The number of autonomous vehicles (AVs) on public roads in the United States is relatively small and consists almost entirely of test vehicles, not consumer-owned cars. As of late 2023, estimates suggest there are fewer than 2,000 vehicles equipped with Level 4 automation technology actively being tested. The truly meaningful figure isn't the total count but the number of miles these vehicles drive autonomously, which for industry leaders like Waymo and Cruise, has reached millions of miles annually.
A key point of confusion is the difference between advanced driver-assistance systems (ADAS), like Tesla's Autopilot, and true autonomy. Systems requiring driver supervision are classified as Level 2 and are found in millions of cars. Fully autonomous vehicles, which operate without a human driver (Level 4/5), are the domain of specialized fleets from companies like Waymo, Cruise, and Zoox.
Here’s a breakdown of vehicles with higher levels of automation based on publicly reported fleet sizes and testing permits:
| Company / Program | Estimated Fleet Size (Late 2023) | Automation Level | Primary Location(s) | Key Data Point (Miles Driven) |
|---|---|---|---|---|
| Waymo (Google) | 700+ vehicles | Level 4 (Fully Autonomous in Geofenced areas) | Phoenix, San Francisco, Los Angeles | Over 1 million autonomous miles per year |
| Cruise (GM) | 400+ vehicles (pre-incident) | Level 4 (Fully Autonomous in Geofenced areas) | San Francisco (operations paused) | Logged over 1 million driverless miles |
| Zoox (Amazon) | 100+ vehicles | Level 4 (Testing & employee shuttle) | San Francisco, Las Vegas, Seattle | Testing in multiple cities with safety drivers |
| Nuro | 150+ delivery pods | Level 4 (Goods-only delivery vehicles) | Houston, Phoenix, Mountain View | Commercial delivery partnerships |
| Various Automakers (e.g., , Mercedes) | 500+ vehicles (combined estimate) | Level 2+/Level 3 (Driver Assist / Conditional Automation) | Nationwide testing | Data collected for next-generation systems |
The growth is constrained by significant technological hurdles, high costs, regulatory approval, and, crucially, public and governmental trust. The timeline for a significant number of consumer-owned autonomous cars on the road remains uncertain, likely more than a decade away.

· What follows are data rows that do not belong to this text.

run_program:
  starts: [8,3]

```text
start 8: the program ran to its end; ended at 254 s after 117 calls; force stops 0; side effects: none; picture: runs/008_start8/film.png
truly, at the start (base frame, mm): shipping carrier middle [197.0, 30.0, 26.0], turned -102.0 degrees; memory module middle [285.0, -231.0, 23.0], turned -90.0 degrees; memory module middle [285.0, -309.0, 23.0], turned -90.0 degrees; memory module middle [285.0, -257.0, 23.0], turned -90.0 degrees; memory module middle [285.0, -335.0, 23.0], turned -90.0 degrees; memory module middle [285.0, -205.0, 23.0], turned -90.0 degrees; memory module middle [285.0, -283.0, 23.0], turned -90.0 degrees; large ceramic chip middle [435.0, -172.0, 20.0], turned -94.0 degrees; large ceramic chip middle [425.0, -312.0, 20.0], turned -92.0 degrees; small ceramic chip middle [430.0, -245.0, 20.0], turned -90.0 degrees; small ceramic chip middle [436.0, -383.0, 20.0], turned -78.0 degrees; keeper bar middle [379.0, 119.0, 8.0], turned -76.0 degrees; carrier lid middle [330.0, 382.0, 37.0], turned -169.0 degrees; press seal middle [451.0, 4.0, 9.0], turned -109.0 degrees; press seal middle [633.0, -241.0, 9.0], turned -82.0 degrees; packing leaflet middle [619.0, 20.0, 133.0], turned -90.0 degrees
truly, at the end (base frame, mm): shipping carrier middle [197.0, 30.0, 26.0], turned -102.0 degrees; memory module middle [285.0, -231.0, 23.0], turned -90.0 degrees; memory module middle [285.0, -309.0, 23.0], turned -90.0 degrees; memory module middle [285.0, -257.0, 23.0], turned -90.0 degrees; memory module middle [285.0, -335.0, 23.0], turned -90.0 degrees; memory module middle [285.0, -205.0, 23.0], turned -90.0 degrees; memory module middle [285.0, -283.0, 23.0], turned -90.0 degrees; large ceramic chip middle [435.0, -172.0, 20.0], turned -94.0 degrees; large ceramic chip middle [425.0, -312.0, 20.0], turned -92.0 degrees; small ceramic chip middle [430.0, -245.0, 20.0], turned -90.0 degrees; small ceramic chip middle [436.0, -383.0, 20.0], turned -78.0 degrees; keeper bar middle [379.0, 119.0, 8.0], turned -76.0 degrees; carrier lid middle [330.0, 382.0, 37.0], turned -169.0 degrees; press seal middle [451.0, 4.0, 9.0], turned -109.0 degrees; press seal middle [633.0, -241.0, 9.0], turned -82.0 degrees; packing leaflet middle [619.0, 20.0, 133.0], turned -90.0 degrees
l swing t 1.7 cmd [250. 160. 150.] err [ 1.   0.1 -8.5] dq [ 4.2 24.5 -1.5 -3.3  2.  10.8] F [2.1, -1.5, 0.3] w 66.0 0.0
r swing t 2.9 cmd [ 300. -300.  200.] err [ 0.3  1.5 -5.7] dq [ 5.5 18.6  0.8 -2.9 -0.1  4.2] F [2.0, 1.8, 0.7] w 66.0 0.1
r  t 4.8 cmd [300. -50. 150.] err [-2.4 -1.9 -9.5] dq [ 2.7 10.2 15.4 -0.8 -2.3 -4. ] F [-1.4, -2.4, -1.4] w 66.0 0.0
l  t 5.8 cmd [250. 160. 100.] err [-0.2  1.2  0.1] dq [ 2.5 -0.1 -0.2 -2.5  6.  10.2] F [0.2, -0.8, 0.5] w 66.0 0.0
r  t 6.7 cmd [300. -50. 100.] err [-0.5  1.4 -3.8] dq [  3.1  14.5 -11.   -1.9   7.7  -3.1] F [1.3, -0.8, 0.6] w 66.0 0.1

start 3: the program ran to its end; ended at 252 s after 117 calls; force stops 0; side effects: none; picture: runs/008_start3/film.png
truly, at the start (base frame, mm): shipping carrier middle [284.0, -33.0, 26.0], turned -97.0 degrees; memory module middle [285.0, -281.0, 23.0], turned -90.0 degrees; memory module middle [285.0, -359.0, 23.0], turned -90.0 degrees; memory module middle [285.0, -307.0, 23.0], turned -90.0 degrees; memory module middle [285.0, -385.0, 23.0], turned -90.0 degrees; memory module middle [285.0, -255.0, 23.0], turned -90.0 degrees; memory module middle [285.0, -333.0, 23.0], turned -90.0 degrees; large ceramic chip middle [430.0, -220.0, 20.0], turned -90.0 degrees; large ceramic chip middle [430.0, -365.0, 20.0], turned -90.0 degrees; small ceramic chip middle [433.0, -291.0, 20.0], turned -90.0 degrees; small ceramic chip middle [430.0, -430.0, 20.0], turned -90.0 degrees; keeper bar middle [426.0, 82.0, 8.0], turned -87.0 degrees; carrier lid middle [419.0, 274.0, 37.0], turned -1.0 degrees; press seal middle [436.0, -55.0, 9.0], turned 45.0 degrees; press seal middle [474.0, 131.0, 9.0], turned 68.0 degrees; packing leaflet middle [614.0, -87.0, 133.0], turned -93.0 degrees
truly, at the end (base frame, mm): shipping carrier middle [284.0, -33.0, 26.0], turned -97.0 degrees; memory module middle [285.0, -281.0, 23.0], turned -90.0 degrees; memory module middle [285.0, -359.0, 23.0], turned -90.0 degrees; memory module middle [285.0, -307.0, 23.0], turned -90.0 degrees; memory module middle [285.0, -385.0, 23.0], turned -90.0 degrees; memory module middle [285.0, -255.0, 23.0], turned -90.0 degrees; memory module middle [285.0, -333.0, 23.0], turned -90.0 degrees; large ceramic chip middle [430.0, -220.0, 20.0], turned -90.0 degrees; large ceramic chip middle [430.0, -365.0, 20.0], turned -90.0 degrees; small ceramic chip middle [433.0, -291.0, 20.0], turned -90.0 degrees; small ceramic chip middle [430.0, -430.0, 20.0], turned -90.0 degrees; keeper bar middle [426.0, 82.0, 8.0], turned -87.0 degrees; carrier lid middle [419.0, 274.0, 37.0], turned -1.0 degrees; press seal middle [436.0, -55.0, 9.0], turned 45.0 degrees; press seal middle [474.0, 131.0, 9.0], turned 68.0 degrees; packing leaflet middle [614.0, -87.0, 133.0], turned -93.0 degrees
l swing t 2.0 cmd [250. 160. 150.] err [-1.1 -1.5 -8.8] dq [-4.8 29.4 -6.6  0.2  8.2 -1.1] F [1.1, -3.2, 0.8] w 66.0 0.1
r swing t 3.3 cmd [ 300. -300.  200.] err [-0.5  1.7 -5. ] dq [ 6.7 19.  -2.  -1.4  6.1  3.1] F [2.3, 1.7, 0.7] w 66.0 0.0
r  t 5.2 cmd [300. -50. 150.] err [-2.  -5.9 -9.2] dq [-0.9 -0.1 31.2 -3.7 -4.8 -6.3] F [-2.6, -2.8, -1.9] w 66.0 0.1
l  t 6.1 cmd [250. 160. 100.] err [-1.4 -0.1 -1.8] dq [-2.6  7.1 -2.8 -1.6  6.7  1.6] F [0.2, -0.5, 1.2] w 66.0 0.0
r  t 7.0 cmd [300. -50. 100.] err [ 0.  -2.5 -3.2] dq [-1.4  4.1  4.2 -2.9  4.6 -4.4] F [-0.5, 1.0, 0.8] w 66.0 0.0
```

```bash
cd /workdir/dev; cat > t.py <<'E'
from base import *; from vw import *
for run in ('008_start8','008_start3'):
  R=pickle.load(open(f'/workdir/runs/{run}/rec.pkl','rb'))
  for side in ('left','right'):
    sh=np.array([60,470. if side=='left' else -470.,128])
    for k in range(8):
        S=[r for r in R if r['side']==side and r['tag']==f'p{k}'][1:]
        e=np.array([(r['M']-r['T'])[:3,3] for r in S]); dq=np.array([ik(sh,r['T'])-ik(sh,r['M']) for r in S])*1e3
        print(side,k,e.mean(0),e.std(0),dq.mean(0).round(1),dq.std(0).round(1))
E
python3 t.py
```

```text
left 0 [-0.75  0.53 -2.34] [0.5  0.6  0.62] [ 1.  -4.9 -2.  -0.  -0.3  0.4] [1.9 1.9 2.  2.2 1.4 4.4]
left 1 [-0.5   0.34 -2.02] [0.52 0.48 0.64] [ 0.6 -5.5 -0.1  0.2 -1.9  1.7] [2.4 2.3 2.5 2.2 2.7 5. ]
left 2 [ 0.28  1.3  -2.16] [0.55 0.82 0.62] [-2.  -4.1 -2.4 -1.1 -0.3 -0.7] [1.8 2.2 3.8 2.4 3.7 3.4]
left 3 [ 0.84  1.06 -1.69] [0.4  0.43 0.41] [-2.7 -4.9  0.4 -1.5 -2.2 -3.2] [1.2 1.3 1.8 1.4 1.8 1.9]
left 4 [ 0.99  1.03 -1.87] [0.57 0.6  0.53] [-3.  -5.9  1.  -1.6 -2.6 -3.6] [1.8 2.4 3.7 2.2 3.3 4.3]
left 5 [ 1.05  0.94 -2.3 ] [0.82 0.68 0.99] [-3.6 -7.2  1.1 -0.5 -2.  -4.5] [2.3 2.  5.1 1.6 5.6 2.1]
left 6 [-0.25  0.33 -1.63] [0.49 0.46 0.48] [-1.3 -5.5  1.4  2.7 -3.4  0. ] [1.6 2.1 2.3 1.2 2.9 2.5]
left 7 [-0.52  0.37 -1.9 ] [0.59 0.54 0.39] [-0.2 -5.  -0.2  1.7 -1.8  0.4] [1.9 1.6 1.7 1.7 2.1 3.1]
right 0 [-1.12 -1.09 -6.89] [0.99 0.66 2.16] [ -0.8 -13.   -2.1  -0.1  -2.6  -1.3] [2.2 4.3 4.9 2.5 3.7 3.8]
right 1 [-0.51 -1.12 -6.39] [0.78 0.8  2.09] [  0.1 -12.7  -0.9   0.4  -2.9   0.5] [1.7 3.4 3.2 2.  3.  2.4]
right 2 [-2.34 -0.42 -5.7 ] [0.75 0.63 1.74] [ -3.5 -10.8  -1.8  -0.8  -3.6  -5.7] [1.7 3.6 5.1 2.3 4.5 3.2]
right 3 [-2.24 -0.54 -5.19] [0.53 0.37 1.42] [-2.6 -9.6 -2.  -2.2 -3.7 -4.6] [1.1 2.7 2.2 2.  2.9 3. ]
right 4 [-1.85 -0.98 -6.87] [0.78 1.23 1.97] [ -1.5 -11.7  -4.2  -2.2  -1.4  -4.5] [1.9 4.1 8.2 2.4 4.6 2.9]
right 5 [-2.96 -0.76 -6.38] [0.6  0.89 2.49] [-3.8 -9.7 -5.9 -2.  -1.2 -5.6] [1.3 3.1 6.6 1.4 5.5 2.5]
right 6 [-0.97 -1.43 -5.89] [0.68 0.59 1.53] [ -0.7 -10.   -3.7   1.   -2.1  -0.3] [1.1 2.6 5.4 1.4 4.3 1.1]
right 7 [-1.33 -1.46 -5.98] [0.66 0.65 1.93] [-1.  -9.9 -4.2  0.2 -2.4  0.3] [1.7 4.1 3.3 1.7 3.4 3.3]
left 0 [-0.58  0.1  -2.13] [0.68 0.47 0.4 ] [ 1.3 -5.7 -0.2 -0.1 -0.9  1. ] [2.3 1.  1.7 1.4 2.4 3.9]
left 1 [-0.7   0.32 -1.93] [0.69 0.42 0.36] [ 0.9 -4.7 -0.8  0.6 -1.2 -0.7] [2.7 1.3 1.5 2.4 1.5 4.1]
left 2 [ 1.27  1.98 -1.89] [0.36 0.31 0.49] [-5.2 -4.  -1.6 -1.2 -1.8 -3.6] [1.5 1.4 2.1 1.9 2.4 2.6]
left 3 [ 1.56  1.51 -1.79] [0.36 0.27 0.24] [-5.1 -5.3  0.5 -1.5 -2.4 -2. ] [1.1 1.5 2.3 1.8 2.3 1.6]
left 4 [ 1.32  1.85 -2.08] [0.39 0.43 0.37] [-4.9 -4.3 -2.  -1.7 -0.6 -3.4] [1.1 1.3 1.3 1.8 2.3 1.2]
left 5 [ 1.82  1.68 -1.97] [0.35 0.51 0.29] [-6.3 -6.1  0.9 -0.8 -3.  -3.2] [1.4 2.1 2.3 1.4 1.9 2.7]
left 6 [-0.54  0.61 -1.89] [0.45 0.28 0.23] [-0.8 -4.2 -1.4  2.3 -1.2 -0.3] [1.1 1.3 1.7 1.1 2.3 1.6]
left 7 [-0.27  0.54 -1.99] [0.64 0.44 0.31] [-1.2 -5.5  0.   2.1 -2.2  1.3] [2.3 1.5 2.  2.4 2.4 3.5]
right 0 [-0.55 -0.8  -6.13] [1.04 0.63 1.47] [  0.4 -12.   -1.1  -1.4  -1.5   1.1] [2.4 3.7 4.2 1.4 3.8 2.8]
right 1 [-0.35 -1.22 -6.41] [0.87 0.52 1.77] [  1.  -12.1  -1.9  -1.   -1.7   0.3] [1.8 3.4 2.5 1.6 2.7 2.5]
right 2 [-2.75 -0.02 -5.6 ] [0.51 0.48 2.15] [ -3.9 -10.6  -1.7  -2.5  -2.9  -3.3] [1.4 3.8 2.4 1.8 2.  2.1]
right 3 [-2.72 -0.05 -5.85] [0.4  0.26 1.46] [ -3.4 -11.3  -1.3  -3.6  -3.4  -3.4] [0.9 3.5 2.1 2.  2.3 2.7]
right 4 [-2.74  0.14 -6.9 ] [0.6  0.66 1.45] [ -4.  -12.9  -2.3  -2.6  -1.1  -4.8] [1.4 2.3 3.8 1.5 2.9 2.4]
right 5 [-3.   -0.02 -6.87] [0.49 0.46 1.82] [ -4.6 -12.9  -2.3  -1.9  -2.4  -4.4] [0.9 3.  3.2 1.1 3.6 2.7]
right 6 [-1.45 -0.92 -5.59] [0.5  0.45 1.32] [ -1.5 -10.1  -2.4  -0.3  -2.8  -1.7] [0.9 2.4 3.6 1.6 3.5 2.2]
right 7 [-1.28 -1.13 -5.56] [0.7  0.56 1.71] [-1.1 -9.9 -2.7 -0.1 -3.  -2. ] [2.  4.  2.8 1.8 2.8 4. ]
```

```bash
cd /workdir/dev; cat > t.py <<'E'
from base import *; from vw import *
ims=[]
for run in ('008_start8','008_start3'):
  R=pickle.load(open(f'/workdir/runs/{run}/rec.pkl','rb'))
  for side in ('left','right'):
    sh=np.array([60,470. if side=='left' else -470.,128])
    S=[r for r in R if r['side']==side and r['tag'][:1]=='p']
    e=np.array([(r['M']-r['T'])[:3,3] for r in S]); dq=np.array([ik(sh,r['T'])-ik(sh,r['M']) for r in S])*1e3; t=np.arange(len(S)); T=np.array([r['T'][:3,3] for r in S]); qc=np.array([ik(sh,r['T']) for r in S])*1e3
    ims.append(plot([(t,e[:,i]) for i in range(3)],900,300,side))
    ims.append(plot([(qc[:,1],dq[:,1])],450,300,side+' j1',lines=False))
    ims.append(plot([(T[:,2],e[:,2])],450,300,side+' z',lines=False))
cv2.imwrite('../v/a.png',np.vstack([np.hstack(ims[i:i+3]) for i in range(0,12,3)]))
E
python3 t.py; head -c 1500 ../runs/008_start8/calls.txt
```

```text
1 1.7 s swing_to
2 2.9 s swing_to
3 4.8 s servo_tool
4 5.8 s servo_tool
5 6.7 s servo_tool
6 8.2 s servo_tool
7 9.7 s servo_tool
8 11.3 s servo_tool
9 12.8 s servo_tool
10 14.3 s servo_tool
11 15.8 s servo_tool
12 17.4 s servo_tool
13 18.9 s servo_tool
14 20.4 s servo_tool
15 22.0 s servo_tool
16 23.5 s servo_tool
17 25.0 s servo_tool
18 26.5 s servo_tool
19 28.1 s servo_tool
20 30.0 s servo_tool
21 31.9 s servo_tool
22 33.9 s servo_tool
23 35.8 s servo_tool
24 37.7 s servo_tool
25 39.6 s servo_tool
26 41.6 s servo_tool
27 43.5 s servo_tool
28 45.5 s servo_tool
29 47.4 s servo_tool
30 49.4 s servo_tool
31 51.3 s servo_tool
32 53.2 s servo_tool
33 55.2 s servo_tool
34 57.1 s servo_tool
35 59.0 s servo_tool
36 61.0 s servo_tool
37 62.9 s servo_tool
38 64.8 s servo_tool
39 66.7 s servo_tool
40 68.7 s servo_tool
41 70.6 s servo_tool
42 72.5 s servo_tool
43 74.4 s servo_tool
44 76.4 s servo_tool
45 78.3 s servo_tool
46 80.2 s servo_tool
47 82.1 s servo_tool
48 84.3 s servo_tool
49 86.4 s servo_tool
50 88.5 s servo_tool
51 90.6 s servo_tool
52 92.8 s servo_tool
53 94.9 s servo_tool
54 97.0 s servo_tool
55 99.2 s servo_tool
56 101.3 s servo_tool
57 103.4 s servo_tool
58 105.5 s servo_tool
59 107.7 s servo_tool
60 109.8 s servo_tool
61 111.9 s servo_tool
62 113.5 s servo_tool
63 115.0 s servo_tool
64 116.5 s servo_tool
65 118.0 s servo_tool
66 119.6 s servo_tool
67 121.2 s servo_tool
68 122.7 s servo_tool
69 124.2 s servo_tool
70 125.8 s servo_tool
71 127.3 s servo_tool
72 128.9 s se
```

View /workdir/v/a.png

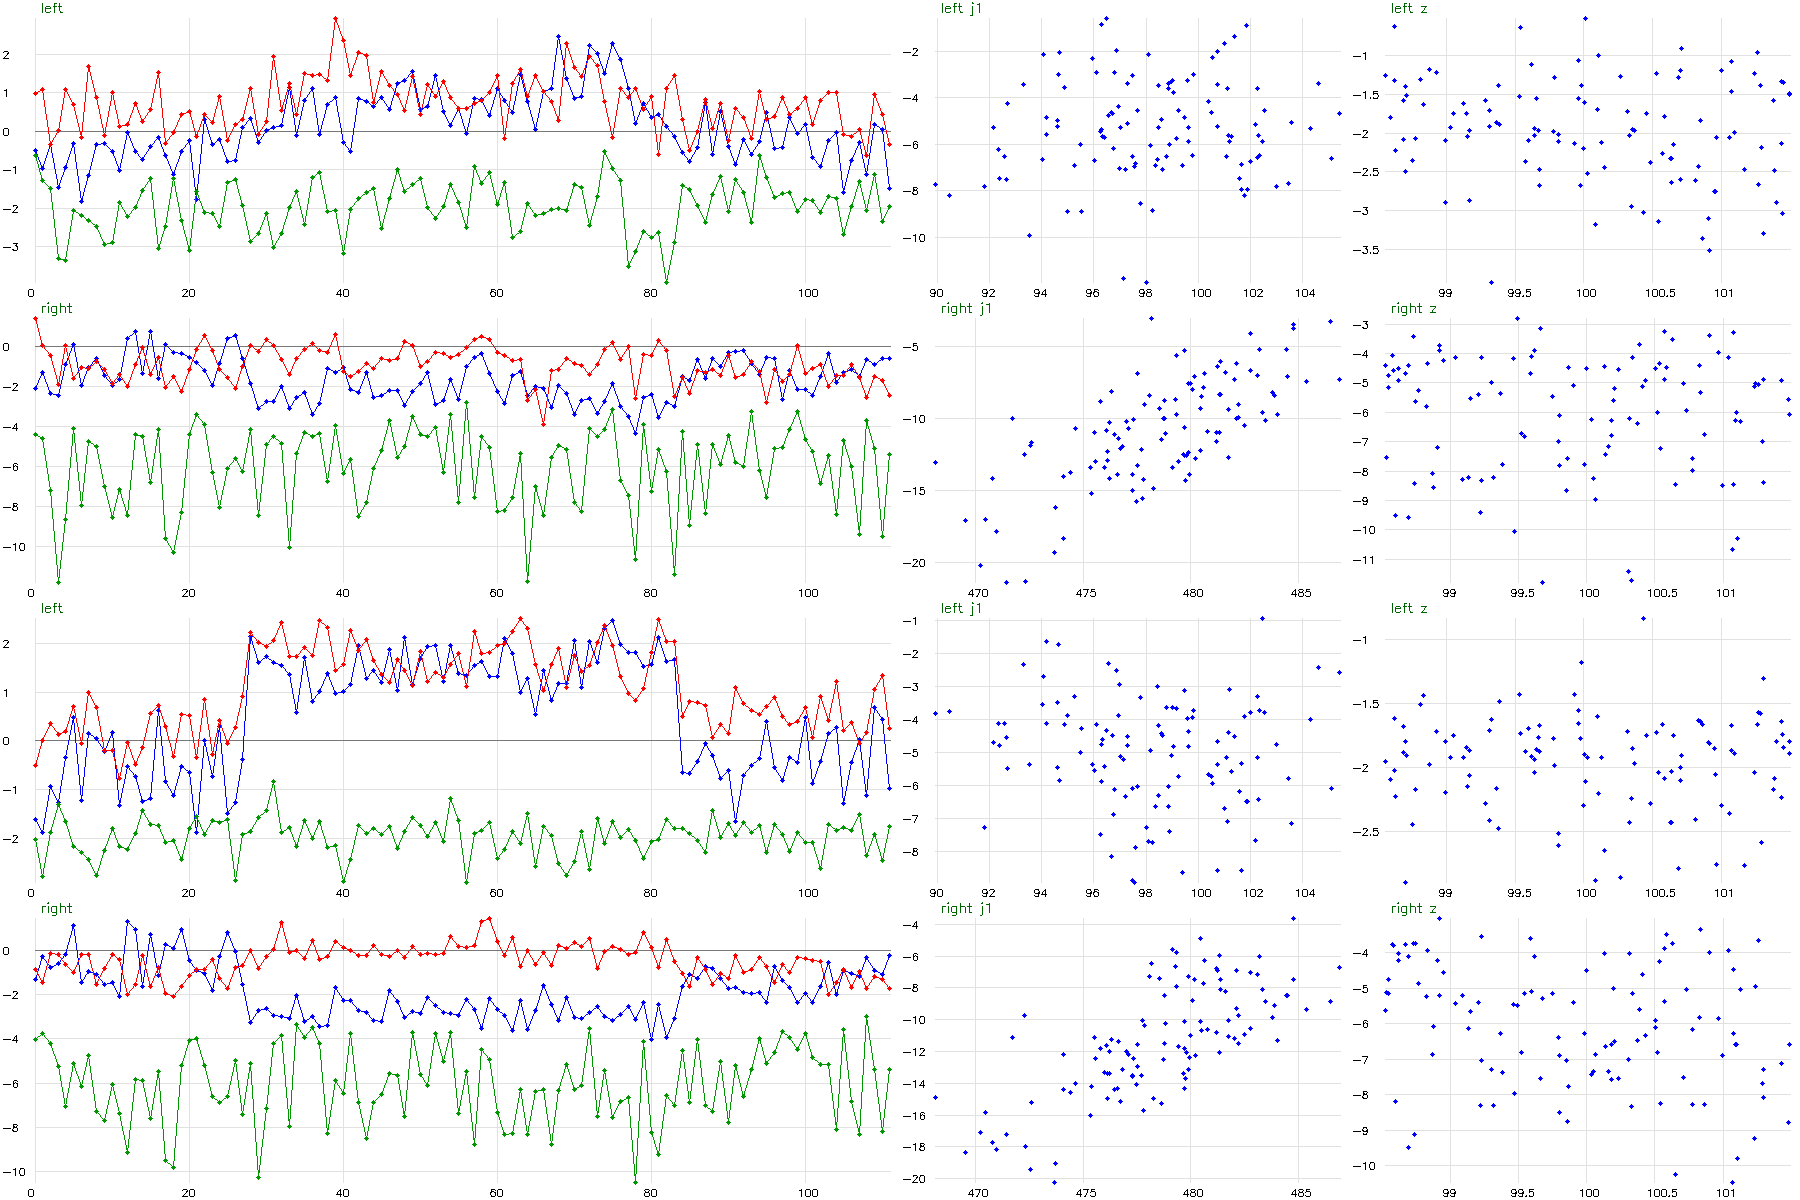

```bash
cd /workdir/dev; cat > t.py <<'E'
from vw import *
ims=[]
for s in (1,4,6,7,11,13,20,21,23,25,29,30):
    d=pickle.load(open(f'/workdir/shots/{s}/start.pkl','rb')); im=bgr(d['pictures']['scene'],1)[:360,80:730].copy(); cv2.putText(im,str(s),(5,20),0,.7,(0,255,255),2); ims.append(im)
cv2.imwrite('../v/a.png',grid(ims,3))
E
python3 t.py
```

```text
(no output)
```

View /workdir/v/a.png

Honestly, most "self-driving" cars you hear about are just test vehicles. I follow the tech closely, and the real number of driverless cars—ones without a safety driver—is probably in the low hundreds, mostly in a few specific cities like San Francisco and Phoenix. The rest are just fancy driver-assist systems that still need you to pay attention. The real count is tiny, but the miles they're logging is the impressive part.

From a safety and regulation standpoint, the number is intentionally limited. As someone who reads NHTSA reports, these vehicles operate under strict testing permits. There isn't a national registry, but based on state-level disclosures from California, Arizona, and Texas, the total fleet of permitted Level 4 test vehicles is well under 2,000 units. The focus for regulators isn't on volume but on verifying the safety and performance data from each million miles driven before considering wider deployment.

I live in Austin, and you'll see them occasionally—those weird-looking cars covered in sensors. But it's not like there's one on every corner. It feels more like a pilot program than a real transportation change. I'd guess there are maybe a few dozen here. The companies are being super cautious, especially after a few high-profile incidents. So, the number on the road is small and growing very, very slowly.

The answer depends entirely on your definition. If you count every car with adaptive cruise control and lane-keeping, that's millions. But true "hands-off, eyes-off" autonomy? That's a different story. The industry uses SAE Levels. Most so-called autonomous cars are Level 2, meaning the driver is still responsible. The jump to Level 4 is massive, and those vehicles number only in the hundreds, confined to specific mapped areas. The technology is here, but the scalable, widespread deployment is not.